For the Oncomine sequencing data, the raw data were first processed using the Ion Torrent Suite Software version 5.12, and were then uploaded to the Ion Reporter Software version (Thermo Fisher Scientific) for variant detection and analysis. This analysis was performed using the Oncomine TagSeq Pan-Cancer Liquid Biopsy w2.1 workflow, and a minimum of two independent molecular families was required to identify a variant for it to be called. Sequencing variants were filtered according to the filter chain Oncomine variants (5.10). For sensitive detection of variants at allele frequencies as low as 0.1%, optimal results are obtained when targeting a median read coverage of > 25,000 and median molecular coverage of > 2,500, and both numbers of the LOD segment are ≤ 0.1%.

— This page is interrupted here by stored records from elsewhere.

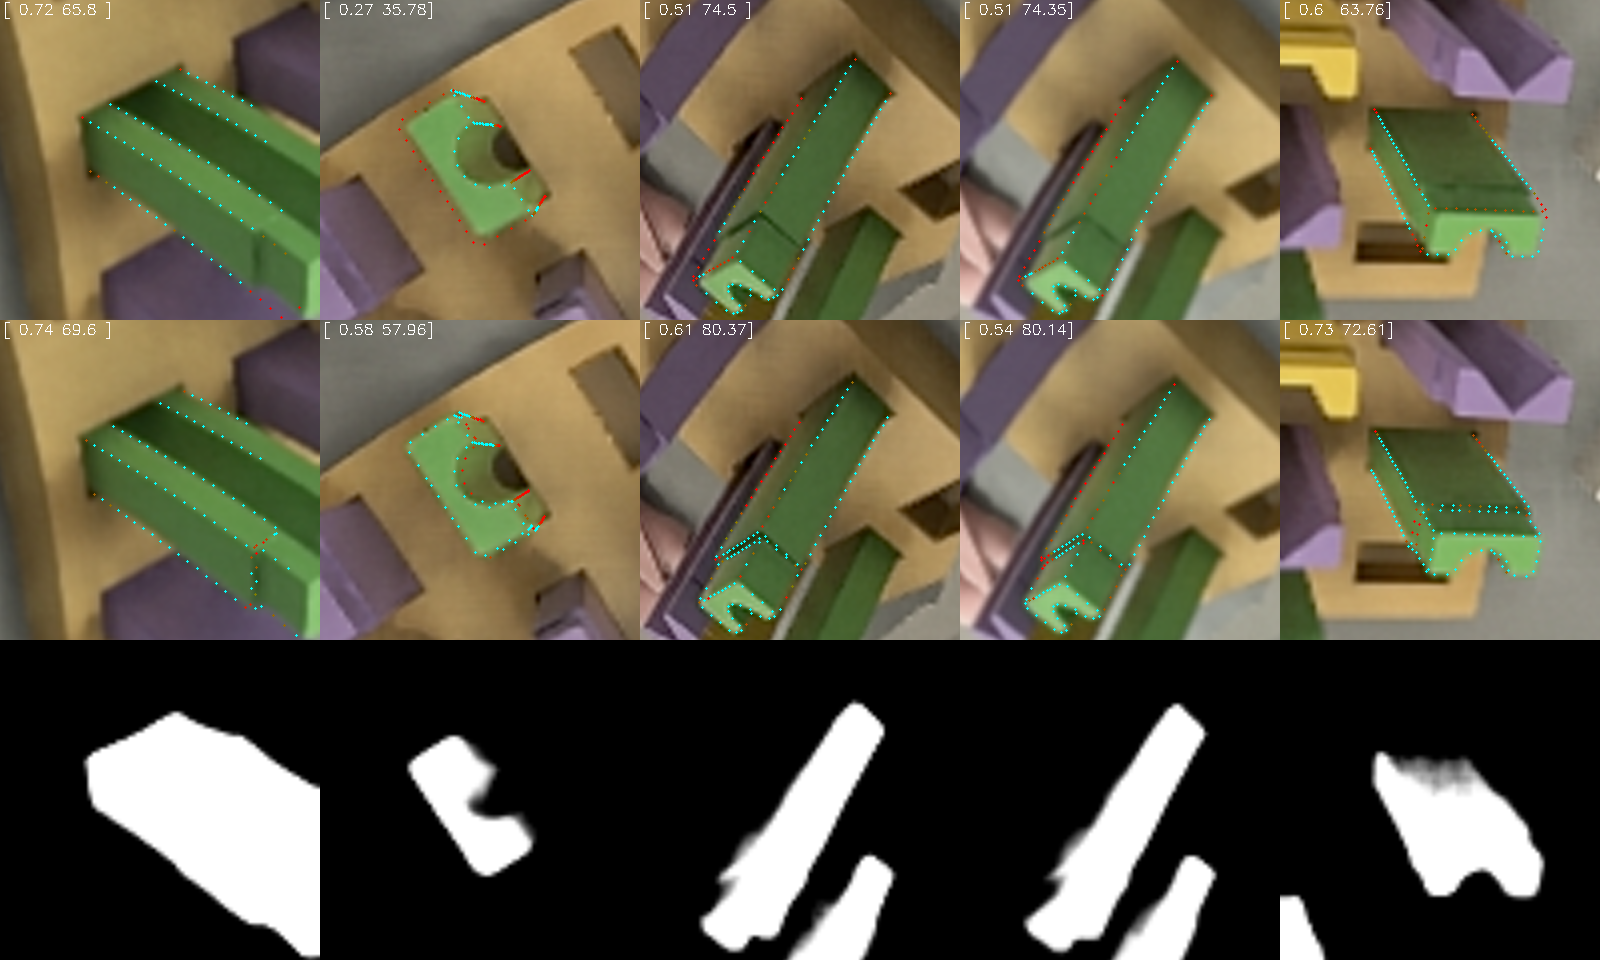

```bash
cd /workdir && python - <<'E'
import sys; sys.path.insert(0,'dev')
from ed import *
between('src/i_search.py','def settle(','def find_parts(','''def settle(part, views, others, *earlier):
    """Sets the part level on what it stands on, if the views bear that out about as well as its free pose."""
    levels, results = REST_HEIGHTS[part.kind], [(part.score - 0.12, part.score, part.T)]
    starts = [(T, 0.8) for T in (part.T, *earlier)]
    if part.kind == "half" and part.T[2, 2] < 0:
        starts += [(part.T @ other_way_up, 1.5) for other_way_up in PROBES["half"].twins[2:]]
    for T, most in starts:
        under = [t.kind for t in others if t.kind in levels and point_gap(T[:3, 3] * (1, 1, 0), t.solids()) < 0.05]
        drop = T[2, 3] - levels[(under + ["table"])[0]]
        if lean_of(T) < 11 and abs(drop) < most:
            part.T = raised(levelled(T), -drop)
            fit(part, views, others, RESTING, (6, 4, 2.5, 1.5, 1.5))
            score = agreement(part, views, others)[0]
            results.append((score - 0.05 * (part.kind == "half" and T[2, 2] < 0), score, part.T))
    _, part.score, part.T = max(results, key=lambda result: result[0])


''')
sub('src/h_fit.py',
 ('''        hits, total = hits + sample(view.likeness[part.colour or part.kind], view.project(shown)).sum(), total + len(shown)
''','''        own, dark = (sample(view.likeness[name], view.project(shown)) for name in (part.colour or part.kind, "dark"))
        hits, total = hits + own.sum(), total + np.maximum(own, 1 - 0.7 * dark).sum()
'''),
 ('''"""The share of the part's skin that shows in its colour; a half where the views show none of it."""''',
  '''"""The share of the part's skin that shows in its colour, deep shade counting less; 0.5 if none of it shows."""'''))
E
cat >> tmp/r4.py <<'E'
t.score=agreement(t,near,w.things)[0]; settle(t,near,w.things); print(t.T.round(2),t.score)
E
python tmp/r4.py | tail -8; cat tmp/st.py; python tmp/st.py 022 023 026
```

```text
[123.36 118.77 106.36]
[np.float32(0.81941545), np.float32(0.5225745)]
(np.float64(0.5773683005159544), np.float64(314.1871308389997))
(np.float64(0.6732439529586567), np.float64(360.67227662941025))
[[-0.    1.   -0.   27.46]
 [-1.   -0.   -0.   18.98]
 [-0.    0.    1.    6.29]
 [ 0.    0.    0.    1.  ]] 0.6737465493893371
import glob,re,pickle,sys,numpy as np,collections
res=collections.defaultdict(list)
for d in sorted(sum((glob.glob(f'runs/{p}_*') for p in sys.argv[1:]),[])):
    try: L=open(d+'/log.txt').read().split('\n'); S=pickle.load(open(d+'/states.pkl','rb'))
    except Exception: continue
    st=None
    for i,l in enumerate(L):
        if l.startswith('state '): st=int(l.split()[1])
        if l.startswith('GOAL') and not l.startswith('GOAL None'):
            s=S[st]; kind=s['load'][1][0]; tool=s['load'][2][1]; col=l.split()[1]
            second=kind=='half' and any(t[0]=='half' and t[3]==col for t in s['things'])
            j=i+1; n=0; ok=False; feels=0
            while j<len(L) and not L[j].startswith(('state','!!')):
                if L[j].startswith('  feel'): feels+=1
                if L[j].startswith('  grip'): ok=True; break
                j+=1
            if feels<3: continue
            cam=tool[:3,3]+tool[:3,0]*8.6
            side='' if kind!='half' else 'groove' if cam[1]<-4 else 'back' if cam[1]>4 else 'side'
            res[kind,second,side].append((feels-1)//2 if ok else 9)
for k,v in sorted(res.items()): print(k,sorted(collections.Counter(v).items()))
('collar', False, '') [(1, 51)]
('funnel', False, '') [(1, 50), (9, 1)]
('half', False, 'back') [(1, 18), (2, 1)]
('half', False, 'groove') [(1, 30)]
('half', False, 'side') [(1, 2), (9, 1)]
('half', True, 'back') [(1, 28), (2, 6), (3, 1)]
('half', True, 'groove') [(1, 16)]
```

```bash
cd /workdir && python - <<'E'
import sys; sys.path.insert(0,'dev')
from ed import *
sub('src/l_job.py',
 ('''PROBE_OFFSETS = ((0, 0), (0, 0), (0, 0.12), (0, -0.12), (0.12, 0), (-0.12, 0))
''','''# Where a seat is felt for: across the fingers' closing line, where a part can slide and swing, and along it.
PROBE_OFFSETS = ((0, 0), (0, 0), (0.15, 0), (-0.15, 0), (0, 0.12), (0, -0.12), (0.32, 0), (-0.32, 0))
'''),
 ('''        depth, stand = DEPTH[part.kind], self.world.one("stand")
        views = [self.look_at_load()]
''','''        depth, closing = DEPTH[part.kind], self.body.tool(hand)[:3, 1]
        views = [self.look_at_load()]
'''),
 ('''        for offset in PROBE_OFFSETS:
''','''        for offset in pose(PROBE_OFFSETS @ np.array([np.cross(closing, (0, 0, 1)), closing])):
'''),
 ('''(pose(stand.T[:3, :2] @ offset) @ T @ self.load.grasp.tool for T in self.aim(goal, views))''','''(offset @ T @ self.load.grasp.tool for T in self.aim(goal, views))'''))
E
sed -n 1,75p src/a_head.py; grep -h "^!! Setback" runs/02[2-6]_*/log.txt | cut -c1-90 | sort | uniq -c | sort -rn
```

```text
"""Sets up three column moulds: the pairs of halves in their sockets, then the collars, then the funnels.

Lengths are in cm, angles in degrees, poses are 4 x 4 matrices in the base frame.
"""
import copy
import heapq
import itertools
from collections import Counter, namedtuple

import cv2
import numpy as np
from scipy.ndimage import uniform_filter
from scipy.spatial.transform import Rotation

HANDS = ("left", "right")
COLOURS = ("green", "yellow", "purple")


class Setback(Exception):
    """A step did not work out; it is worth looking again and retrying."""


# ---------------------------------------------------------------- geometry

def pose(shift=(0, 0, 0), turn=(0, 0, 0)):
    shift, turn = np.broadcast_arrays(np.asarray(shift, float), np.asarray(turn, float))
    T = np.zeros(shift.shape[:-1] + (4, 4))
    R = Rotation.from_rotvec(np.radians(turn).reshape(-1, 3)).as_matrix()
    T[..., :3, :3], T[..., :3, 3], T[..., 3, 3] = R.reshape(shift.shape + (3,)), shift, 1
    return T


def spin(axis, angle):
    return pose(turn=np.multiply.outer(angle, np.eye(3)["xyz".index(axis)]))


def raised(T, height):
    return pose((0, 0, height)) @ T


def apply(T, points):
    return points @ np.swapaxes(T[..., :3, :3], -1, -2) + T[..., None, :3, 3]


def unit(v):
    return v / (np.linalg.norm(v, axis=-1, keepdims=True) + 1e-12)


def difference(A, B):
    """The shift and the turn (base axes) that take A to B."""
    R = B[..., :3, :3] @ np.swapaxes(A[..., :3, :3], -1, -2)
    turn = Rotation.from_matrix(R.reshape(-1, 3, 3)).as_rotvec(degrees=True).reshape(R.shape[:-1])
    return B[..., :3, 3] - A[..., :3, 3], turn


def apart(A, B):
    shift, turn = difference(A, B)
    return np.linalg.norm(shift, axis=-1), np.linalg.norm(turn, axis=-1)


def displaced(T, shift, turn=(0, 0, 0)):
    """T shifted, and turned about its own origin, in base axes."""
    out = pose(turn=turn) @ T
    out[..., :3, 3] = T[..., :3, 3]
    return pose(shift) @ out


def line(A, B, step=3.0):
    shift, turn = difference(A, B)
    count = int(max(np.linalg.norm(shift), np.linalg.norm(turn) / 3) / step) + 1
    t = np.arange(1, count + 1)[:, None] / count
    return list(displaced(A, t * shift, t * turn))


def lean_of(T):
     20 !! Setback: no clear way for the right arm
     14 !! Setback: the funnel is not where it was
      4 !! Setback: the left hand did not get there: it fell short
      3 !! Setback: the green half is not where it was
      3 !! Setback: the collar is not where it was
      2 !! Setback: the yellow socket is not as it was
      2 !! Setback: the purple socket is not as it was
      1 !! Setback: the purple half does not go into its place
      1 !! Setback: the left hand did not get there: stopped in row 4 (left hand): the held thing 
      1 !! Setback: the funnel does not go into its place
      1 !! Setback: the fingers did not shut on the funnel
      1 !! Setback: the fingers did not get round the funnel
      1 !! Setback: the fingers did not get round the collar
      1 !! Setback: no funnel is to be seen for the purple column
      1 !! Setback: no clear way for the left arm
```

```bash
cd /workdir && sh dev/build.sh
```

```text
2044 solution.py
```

Variant calling and annotation

Aligned single-strand consensus sequence (SSCS) BAMfiles were subjected to variant calling using the PlasmaMutationDetector2 R package version 1.1.10, which we derived from the previously published package PlasmaMutationDetector14. A background error profile was constructed using control plasma samples. Then variant calling was performed for patient samples using position-by-position testing for each non-SNP position. Proper multiplicity control was applied to ensure that the global false positive error rate (i.e., the probability of declaring a wild-type sample to be mutated) was smaller than a given user-fixed value. We also required a minimum SSCS coverage of 100 in a variant position, limited strand bias, and the presence of both forward and reverse SSCSs supporting the variant. Only indels longer than 2 bases were considered. Variant annotation was supported by ANNOVAR software version 2018-04-16, and oncoplots were generated using the maftools R package version 2.4.05.

Digital droplet PCR

To confirm the mutation allele frequencies of the spiked samples from the sensitivity experiments, we analyzed each spiked sample by digital droplet PCR (ddPCR). We used mutation-specific assays for the p.G12D (c.35 C<T) and p.G13D (c. 38 C<T) mutations on the QX200™ Droplet Digital™ PCR system (Bio-Rad), following the manufacturer’s instructions. Mutation analysis was performed with blinding to mutation frequencies, and included appropriate control samples. To validate the variants detected by HYTEC-seq, to detect CHIP variants, and to confirm the sensitivity of our HYTEC-seq method, we performed mutation-specific assays for variants in KRAS, TP53, and TGFBR2, using cfDNA and mononuclear cells as input, respectively. The limit of detection was an allele frequency (VAF) of < 0.1% for single wells using mutation-specific assays.

Statistical information

The statistical analyses associated with the bioinformatic processing of sequencing data are described above as well as in the Supplementary Methods. Sequencing error rates were compared using the two-tailed Chi-square test. The concordance between detection methods was tested using Spearman’s correlation and Bland–Altman plotting. A p value of < 0.05 was considered significant.

Ethical approval and informed consent

This project was approved by the Regional Committee for Medical and Health Research Ethics (REK-Vest 2011/475), and all participants provided written informed consent.